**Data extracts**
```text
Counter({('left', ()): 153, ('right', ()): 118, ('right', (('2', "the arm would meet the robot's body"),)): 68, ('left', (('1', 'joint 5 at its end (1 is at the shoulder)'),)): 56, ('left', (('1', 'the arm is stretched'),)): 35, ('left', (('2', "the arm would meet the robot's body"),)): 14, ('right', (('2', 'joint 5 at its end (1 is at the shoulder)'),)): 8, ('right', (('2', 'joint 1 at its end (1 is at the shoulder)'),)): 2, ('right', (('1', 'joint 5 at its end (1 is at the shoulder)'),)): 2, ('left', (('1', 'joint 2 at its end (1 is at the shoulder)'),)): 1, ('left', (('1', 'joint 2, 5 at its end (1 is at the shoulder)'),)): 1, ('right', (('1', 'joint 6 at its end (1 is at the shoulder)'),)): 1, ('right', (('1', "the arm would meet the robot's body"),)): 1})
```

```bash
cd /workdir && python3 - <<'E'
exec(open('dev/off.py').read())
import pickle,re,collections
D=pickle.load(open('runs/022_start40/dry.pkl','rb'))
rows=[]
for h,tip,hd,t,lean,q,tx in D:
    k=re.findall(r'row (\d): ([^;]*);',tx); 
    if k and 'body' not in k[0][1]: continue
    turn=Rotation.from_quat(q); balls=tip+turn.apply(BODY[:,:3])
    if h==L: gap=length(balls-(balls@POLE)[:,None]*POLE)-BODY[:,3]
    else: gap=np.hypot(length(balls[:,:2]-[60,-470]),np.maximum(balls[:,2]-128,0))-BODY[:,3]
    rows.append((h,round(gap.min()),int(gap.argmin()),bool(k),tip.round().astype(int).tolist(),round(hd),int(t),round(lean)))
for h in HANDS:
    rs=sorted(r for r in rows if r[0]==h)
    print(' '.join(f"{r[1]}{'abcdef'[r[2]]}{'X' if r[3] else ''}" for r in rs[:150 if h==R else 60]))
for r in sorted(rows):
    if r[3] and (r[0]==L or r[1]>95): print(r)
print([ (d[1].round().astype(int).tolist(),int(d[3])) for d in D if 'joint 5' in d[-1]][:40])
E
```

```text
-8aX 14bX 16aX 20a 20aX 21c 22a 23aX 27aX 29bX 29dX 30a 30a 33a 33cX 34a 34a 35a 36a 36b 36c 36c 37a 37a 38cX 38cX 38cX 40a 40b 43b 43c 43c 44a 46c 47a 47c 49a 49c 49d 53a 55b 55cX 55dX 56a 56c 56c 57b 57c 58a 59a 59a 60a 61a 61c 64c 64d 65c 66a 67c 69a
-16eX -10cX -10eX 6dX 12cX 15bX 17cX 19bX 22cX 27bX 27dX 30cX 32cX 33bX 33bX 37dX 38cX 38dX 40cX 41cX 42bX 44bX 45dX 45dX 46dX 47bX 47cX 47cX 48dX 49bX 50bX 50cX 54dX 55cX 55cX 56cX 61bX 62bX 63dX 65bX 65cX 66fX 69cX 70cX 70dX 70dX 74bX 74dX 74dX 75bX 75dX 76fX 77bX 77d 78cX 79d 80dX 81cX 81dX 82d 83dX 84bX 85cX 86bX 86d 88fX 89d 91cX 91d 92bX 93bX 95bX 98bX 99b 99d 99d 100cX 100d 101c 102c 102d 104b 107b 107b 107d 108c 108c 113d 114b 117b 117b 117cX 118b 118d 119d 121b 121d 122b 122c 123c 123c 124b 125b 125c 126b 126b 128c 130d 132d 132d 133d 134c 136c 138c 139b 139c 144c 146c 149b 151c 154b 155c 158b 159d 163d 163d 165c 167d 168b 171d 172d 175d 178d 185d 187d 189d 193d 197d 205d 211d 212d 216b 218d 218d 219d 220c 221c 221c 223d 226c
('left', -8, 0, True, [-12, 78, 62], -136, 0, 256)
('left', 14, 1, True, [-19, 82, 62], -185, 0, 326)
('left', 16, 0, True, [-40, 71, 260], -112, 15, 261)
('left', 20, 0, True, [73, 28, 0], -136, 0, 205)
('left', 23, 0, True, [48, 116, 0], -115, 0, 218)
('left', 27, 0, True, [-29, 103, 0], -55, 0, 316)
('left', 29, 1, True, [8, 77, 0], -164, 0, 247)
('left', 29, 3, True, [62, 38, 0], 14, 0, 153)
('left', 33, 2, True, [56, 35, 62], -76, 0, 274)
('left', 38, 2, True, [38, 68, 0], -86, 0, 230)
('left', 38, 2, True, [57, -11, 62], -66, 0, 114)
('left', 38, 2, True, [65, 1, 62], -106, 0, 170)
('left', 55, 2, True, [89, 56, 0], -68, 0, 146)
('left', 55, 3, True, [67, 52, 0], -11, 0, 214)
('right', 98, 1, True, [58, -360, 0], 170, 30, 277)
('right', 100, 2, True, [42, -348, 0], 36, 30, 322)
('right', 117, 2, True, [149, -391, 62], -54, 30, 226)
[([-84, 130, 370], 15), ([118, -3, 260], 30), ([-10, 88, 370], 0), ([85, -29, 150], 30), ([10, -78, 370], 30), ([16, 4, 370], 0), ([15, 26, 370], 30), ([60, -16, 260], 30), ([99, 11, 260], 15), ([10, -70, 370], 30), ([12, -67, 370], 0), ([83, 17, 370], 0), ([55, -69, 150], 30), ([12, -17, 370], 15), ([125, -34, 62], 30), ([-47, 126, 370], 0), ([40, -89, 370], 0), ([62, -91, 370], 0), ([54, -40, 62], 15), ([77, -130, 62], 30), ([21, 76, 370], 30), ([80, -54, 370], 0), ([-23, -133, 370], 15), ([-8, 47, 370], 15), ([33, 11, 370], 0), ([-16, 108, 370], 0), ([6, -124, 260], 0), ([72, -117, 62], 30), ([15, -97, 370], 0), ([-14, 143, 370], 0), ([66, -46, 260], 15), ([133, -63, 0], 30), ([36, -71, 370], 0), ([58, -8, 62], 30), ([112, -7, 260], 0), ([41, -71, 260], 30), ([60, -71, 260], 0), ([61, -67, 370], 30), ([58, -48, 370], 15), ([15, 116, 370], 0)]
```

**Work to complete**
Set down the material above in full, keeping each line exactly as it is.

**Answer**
```text
Counter({('left', ()): 153, ('right', ()): 118, ('right', (('2', "the arm would meet the robot's body"),)): 68, ('left', (('1', 'joint 5 at its end (1 is at the shoulder)'),)): 56, ('left', (('1', 'the arm is stretched'),)): 35, ('left', (('2', "the arm would meet the robot's body"),)): 14, ('right', (('2', 'joint 5 at its end (1 is at the shoulder)'),)): 8, ('right', (('2', 'joint 1 at its end (1 is at the shoulder)'),)): 2, ('right', (('1', 'joint 5 at its end (1 is at the shoulder)'),)): 2, ('left', (('1', 'joint 2 at its end (1 is at the shoulder)'),)): 1, ('left', (('1', 'joint 2, 5 at its end (1 is at the shoulder)'),)): 1, ('right', (('1', 'joint 6 at its end (1 is at the shoulder)'),)): 1, ('right', (('1', "the arm would meet the robot's body"),)): 1})
```

```bash
cd /workdir && python3 - <<'E'
exec(open('dev/off.py').read())
import pickle,re,collections
D=pickle.load(open('runs/022_start40/dry.pkl','rb'))
rows=[]
for h,tip,hd,t,lean,q,tx in D:
    k=re.findall(r'row (\d): ([^;]*);',tx); 
    if k and 'body' not in k[0][1]: continue
    turn=Rotation.from_quat(q); balls=tip+turn.apply(BODY[:,:3])
    if h==L: gap=length(balls-(balls@POLE)[:,None]*POLE)-BODY[:,3]
    else: gap=np.hypot(length(balls[:,:2]-[60,-470]),np.maximum(balls[:,2]-128,0))-BODY[:,3]
    rows.append((h,round(gap.min()),int(gap.argmin()),bool(k),tip.round().astype(int).tolist(),round(hd),int(t),round(lean)))
for h in HANDS:
    rs=sorted(r for r in rows if r[0]==h)
    print(' '.join(f"{r[1]}{'abcdef'[r[2]]}{'X' if r[3] else ''}" for r in rs[:150 if h==R else 60]))
for r in sorted(rows):
    if r[3] and (r[0]==L or r[1]>95): print(r)
print([ (d[1].round().astype(int).tolist(),int(d[3])) for d in D if 'joint 5' in d[-1]][:40])
E
```

```text
-8aX 14bX 16aX 20a 20aX 21c 22a 23aX 27aX 29bX 29dX 30a 30a 33a 33cX 34a 34a 35a 36a 36b 36c 36c 37a 37a 38cX 38cX 38cX 40a 40b 43b 43c 43c 44a 46c 47a 47c 49a 49c 49d 53a 55b 55cX 55dX 56a 56c 56c 57b 57c 58a 59a 59a 60a 61a 61c 64c 64d 65c 66a 67c 69a
-16eX -10cX -10eX 6dX 12cX 15bX 17cX 19bX 22cX 27bX 27dX 30cX 32cX 33bX 33bX 37dX 38cX 38dX 40cX 41cX 42bX 44bX 45dX 45dX 46dX 47bX 47cX 47cX 48dX 49bX 50bX 50cX 54dX 55cX 55cX 56cX 61bX 62bX 63dX 65bX 65cX 66fX 69cX 70cX 70dX 70dX 74bX 74dX 74dX 75bX 75dX 76fX 77bX 77d 78cX 79d 80dX 81cX 81dX 82d 83dX 84bX 85cX 86bX 86d 88fX 89d 91cX 91d 92bX 93bX 95bX 98bX 99b 99d 99d 100cX 100d 101c 102c 102d 104b 107b 107b 107d 108c 108c 113d 114b 117b 117b 117cX 118b 118d 119d 121b 121d 122b 122c 123c 123c 124b 125b 125c 126b 126b 128c 130d 132d 132d 133d 134c 136c 138c 139b 139c 144c 146c 149b 151c 154b 155c 158b 159d 163d 163d 165c 167d 168b 171d 172d 175d 178d 185d 187d 189d 193d 197d 205d 211d 212d 216b 218d 218d 219d 220c 221c 221c 223d 226c
('left', -8, 0, True, [-12, 78, 62], -136, 0, 256)
('left', 14, 1, True, [-19, 82, 62], -185, 0, 326)
('left', 16, 0, True, [-40, 71, 260], -112, 15, 261)
('left', 20, 0, True, [73, 28, 0], -136, 0, 205)
('left', 23, 0, True, [48, 116, 0], -115, 0, 218)
('left', 27, 0, True, [-29, 103, 0], -55, 0, 316)
('left', 29, 1, True, [8, 77, 0], -164, 0, 247)
('left', 29, 3, True, [62, 38, 0], 14, 0, 153)
('left', 33, 2, True, [56, 35, 62], -76, 0, 274)
('left', 38, 2, True, [38, 68, 0], -86, 0, 230)
('left', 38, 2, True, [57, -11, 62], -66, 0, 114)
('left', 38, 2, True, [65, 1, 62], -106, 0, 170)
('left', 55, 2, True, [89, 56, 0], -68, 0, 146)
('left', 55, 3, True, [67, 52, 0], -11, 0, 214)
('right', 98, 1, True, [58, -360, 0], 170, 30, 277)
('right', 100, 2, True, [42, -348, 0], 36, 30, 322)
('right', 117, 2, True, [149, -391, 62], -54, 30, 226)
[([-84, 130, 370], 15), ([118, -3, 260], 30), ([-10, 88, 370], 0), ([85, -29, 150], 30), ([10, -78, 370], 30), ([16, 4, 370], 0), ([15, 26, 370], 30), ([60, -16, 260], 30), ([99, 11, 260], 15), ([10, -70, 370], 30), ([12, -67, 370], 0), ([83, 17, 370], 0), ([55, -69, 150], 30), ([12, -17, 370], 15), ([125, -34, 62], 30), ([-47, 126, 370], 0), ([40, -89, 370], 0), ([62, -91, 370], 0), ([54, -40, 62], 15), ([77, -130, 62], 30), ([21, 76, 370], 30), ([80, -54, 370], 0), ([-23, -133, 370], 15), ([-8, 47, 370], 15), ([33, 11, 370], 0), ([-16, 108, 370], 0), ([6, -124, 260], 0), ([72, -117, 62], 30), ([15, -97, 370], 0), ([-14, 143, 370], 0), ([66, -46, 260], 15), ([133, -63, 0], 30), ([36, -71, 370], 0), ([58, -8, 62], 30), ([112, -7, 260], 0), ([41, -71, 260], 30), ([60, -71, 260], 0), ([61, -67, 370], 30), ([58, -48, 370], 15), ([15, 116, 370], 0)]
```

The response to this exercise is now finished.